Андрей напряженно кивнул. Витиеватый стиль краеведа уже начинал его раздражать.

– Да, да, – хихикнул Поморцев, – я понимаю, что слишком злоупотребляю вашим терпением. Но, друг мой… Вы позволите мне называть вас так?

Андрей вновь нервно кивнул в знак согласия.
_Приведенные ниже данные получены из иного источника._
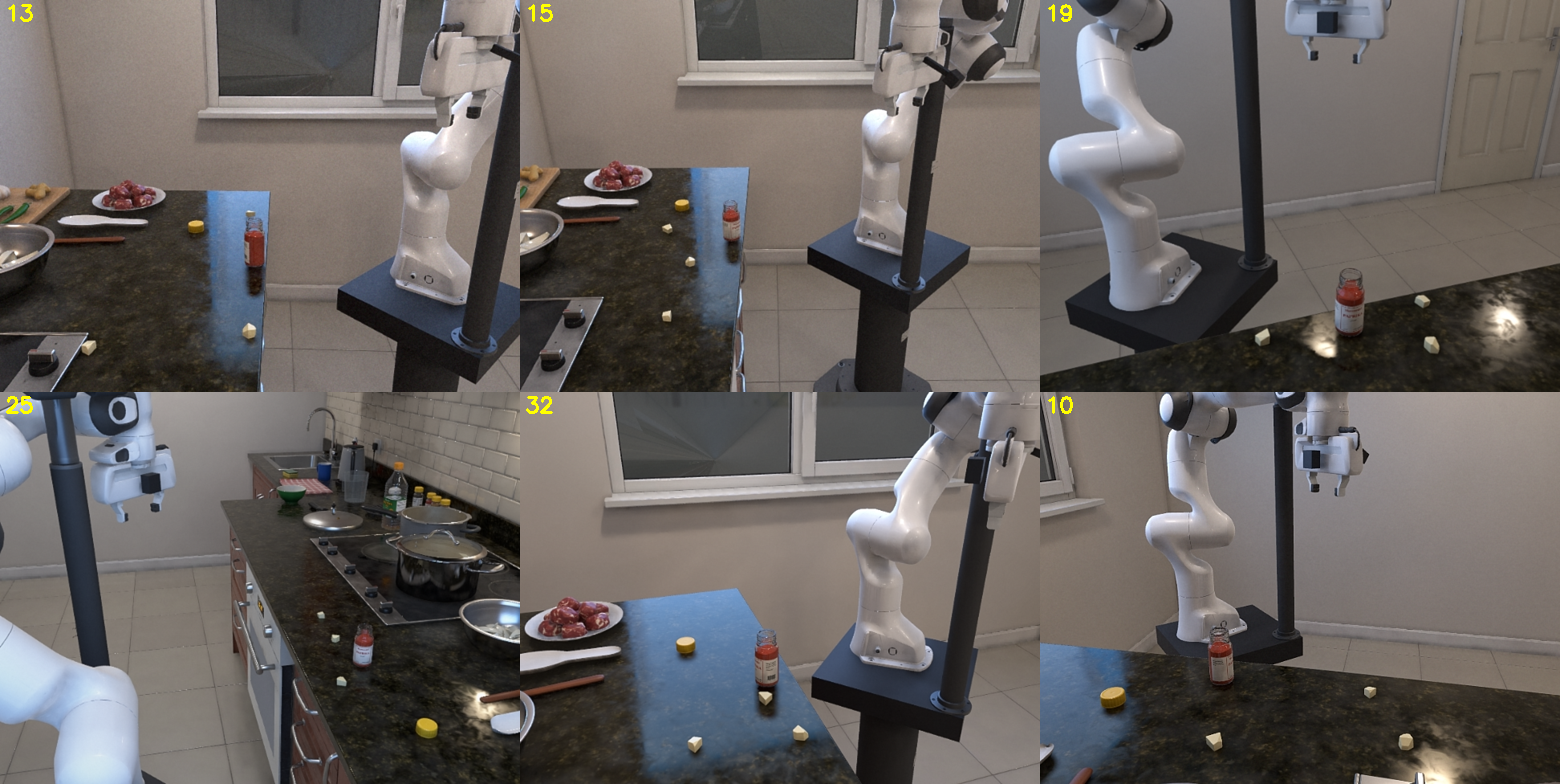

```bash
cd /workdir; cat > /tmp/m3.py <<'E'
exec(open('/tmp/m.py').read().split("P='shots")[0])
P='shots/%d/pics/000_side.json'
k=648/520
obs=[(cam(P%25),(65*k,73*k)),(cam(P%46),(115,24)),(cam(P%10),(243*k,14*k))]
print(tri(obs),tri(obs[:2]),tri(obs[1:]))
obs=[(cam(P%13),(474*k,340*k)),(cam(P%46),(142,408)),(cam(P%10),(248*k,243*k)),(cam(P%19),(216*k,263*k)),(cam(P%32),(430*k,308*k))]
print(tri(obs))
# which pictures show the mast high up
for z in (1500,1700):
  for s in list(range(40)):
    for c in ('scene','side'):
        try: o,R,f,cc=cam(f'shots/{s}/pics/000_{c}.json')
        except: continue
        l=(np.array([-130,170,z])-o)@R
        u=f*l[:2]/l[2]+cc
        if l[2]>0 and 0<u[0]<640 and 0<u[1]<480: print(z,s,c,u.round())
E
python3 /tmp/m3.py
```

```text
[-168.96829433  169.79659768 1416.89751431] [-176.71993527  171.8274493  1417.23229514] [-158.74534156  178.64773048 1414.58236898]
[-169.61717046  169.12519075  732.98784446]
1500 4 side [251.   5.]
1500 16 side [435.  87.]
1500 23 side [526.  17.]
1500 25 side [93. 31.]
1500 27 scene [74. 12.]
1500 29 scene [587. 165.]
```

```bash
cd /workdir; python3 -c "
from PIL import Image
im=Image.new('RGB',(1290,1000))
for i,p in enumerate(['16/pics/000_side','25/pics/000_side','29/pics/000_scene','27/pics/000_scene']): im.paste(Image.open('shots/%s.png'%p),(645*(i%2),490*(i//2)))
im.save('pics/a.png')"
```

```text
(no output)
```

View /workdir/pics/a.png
– Так вот, друг мой, – тут же продолжил краевед, – сказать по правде, я и сам не вполне знаю, как подступиться к этому делу. А для того чтобы привести мысли в порядок, нужно, друг мой, хорошо разбежаться словом, обкатать его туда и сюда, попробовать разные подходы, пока один из них не покажется вам истинным. Итак, я уже говорил вам, что вашего прапрапрапрадеда убили возле села Погорельцева четыре года спустя с того момента, когда он ударился в бега. Было это в тысяча восемьсот шестидесятом году. Но я нарочно опустил тогда одну детальку. Вас не заинтересовало, откуда я вообще так хорошо знаю историю Прова?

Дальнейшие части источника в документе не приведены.